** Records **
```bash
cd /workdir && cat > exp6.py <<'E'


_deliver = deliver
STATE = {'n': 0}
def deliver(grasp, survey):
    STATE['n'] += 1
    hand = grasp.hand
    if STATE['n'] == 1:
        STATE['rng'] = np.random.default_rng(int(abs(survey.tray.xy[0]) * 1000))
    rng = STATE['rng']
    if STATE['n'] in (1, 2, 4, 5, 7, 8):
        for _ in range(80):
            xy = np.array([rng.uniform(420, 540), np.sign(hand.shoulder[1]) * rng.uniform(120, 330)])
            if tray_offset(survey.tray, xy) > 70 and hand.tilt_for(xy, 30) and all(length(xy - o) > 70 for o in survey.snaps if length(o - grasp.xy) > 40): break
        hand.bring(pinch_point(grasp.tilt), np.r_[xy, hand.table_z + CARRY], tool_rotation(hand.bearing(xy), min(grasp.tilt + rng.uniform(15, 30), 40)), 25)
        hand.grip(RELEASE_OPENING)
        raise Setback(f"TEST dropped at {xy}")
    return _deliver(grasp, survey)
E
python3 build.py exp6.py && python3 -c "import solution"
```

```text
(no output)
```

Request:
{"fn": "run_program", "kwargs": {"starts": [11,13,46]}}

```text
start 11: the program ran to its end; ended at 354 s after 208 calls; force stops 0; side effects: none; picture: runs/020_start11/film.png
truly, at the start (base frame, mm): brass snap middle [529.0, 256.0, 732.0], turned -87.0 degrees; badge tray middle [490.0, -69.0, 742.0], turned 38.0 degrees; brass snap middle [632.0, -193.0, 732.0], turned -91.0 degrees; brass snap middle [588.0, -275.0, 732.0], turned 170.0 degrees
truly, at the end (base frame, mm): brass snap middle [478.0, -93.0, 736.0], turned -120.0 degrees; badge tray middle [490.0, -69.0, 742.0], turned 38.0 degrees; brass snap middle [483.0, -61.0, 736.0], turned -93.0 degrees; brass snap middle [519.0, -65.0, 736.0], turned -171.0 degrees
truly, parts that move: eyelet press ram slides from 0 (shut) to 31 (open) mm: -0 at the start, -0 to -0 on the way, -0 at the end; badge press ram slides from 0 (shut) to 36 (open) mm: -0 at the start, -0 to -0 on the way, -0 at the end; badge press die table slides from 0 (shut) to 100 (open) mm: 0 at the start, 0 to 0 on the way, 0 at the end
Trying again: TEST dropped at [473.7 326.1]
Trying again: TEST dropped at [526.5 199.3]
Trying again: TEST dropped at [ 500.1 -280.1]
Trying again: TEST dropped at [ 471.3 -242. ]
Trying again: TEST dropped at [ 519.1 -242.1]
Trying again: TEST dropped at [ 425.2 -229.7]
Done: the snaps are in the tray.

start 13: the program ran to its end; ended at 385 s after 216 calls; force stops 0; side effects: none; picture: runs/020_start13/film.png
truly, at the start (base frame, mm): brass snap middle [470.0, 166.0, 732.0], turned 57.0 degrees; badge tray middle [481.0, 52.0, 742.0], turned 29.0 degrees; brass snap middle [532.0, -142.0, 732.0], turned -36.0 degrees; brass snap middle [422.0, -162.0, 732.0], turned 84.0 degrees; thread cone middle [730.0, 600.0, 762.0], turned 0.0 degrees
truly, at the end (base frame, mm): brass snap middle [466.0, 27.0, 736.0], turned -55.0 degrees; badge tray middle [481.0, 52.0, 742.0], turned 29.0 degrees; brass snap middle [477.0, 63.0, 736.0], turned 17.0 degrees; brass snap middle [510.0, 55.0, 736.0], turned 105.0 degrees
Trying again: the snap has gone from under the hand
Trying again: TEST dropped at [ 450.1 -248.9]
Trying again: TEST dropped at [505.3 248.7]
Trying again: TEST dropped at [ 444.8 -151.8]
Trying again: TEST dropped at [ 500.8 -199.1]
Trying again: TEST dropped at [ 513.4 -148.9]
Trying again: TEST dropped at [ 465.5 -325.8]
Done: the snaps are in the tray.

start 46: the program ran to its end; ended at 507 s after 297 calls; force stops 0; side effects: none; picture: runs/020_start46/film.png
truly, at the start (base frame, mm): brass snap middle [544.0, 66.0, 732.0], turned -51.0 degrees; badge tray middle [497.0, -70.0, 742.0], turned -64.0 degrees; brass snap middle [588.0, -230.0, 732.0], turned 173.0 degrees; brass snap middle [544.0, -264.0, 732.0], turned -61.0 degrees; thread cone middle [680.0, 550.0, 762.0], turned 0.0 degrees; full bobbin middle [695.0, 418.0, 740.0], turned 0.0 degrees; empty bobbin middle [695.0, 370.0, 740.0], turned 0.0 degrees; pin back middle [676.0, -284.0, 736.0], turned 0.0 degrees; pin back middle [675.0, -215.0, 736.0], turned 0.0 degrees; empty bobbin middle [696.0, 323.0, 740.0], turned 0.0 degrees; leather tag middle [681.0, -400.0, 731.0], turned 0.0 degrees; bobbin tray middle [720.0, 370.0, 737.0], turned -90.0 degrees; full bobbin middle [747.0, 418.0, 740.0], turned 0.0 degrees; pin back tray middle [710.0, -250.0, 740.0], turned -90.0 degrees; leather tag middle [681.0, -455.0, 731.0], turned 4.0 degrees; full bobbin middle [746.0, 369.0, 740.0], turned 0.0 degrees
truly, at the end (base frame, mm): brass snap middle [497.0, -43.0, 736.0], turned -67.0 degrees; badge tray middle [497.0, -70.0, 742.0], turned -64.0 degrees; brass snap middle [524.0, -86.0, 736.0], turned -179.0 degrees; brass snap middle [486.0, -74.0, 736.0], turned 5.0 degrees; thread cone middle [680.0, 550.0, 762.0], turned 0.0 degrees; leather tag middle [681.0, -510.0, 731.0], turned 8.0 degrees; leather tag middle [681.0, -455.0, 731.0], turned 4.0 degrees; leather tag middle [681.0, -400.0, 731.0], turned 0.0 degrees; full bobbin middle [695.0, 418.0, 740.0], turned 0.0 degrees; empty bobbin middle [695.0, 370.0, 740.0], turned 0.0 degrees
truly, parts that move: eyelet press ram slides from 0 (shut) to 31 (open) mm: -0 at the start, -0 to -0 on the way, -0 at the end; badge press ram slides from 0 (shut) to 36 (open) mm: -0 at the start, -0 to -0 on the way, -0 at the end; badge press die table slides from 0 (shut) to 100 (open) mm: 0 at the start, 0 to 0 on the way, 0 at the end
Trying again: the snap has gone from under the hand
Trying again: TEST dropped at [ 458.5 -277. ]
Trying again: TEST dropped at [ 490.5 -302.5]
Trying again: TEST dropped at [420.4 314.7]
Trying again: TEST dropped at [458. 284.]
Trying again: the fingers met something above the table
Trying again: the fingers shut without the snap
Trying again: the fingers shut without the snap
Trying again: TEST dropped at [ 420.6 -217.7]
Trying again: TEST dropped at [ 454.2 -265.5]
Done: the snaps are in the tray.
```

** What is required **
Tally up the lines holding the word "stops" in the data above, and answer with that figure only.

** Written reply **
3